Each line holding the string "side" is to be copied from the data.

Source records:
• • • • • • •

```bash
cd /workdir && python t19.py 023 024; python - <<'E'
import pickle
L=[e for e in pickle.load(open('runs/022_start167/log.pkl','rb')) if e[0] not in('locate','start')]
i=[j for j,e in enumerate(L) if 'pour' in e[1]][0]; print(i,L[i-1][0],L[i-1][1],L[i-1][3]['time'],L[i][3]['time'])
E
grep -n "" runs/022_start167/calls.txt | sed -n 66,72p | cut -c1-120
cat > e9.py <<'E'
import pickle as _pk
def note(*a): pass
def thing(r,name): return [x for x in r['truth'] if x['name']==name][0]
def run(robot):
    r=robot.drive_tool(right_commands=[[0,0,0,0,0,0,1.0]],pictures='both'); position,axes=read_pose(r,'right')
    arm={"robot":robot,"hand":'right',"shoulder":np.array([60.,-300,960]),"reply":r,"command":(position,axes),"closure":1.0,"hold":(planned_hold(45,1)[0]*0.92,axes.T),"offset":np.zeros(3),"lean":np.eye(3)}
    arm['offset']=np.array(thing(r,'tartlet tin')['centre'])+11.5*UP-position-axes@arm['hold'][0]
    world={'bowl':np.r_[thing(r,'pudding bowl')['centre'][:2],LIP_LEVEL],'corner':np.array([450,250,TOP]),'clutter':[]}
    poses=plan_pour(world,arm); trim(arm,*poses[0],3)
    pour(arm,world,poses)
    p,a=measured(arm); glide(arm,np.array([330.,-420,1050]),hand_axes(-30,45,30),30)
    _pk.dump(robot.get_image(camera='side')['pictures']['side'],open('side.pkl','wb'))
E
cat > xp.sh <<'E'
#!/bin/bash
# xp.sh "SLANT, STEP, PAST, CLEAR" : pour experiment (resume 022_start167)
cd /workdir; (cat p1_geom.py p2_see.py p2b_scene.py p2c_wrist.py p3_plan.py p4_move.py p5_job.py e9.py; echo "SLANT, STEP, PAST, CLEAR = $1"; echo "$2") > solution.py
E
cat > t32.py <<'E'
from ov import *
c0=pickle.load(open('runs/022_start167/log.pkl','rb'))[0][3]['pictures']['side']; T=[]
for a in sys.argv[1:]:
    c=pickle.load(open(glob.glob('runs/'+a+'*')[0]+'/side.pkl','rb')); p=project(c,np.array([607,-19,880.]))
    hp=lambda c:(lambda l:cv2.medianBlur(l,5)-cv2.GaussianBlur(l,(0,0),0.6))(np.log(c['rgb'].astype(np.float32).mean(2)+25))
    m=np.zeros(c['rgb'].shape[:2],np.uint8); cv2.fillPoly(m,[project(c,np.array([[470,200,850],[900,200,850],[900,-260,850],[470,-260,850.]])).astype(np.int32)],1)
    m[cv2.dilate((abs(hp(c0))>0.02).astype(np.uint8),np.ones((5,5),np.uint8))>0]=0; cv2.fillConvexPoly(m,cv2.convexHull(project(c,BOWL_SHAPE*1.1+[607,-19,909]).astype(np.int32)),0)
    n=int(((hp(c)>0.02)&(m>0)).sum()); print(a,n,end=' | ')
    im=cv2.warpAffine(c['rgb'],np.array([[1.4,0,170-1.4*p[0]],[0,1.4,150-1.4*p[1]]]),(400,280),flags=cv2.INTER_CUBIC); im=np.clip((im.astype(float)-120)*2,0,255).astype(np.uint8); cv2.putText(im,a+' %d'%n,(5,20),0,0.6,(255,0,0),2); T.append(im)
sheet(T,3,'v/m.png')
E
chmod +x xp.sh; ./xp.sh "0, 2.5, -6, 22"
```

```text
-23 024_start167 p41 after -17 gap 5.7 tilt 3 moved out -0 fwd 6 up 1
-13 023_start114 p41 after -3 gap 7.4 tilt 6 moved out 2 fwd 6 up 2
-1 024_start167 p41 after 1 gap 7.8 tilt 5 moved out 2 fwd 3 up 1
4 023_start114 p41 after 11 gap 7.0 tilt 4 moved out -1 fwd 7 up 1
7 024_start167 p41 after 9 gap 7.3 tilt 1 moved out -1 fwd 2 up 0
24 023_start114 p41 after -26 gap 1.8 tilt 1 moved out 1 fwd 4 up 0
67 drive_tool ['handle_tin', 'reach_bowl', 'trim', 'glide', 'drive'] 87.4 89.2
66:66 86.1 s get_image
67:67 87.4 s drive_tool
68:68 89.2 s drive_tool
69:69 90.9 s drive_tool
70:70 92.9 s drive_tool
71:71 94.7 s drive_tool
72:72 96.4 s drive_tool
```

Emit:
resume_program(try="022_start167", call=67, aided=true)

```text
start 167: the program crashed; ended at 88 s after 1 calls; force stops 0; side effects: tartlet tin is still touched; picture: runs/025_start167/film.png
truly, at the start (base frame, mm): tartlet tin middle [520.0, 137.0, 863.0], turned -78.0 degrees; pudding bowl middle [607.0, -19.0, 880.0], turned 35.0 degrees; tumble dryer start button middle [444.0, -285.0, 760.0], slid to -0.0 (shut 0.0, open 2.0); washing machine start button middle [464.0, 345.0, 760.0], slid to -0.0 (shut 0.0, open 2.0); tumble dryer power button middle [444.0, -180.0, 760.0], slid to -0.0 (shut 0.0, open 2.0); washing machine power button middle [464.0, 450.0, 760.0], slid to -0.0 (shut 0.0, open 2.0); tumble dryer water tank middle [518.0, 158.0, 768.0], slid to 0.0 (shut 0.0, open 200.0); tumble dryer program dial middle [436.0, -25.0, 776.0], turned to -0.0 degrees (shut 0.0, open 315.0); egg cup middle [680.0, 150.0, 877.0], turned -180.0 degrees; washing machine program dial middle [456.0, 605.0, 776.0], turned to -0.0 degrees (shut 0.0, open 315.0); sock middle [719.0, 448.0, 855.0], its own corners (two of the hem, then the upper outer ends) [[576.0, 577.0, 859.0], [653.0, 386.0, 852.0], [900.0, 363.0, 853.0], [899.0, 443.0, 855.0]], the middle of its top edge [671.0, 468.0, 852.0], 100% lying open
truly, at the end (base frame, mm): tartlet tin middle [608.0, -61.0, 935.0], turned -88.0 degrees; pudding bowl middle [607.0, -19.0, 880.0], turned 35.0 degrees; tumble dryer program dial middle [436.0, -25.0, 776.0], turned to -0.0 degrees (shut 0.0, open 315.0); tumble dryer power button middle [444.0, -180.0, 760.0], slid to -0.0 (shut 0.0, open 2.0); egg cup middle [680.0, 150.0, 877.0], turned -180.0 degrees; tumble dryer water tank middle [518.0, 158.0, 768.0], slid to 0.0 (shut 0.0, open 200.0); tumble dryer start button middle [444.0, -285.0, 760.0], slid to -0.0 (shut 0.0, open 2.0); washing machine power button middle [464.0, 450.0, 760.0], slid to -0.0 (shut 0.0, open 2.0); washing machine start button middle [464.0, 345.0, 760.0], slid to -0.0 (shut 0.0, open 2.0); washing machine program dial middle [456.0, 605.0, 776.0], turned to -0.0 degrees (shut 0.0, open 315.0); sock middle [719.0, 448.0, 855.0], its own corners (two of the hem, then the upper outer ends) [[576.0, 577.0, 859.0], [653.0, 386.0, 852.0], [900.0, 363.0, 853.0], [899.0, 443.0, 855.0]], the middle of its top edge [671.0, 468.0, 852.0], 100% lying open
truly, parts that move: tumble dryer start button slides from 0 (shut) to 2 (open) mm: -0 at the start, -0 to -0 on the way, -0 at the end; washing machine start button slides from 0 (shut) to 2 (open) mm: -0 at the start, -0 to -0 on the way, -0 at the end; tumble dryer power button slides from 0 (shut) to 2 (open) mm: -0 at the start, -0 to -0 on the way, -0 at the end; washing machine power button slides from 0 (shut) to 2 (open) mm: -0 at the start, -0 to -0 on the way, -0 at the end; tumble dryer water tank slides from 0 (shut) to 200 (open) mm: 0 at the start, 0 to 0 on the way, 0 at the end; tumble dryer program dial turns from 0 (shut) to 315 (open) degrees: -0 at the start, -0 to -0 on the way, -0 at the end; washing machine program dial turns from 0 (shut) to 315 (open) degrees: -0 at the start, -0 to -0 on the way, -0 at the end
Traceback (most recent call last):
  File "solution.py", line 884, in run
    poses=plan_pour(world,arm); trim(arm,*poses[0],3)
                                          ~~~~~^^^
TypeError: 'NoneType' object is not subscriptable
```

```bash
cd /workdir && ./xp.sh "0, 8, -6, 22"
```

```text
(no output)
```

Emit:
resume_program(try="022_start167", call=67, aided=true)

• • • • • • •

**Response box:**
    _pk.dump(robot.get_image(camera='side')['pictures']['side'],open('side.pkl','wb'))
c0=pickle.load(open('runs/022_start167/log.pkl','rb'))[0][3]['pictures']['side']; T=[]
    c=pickle.load(open(glob.glob('runs/'+a+'*')[0]+'/side.pkl','rb')); p=project(c,np.array([607,-19,880.]))
start 167: the program crashed; ended at 88 s after 1 calls; force stops 0; side effects: tartlet tin is still touched; picture: runs/025_start167/film.png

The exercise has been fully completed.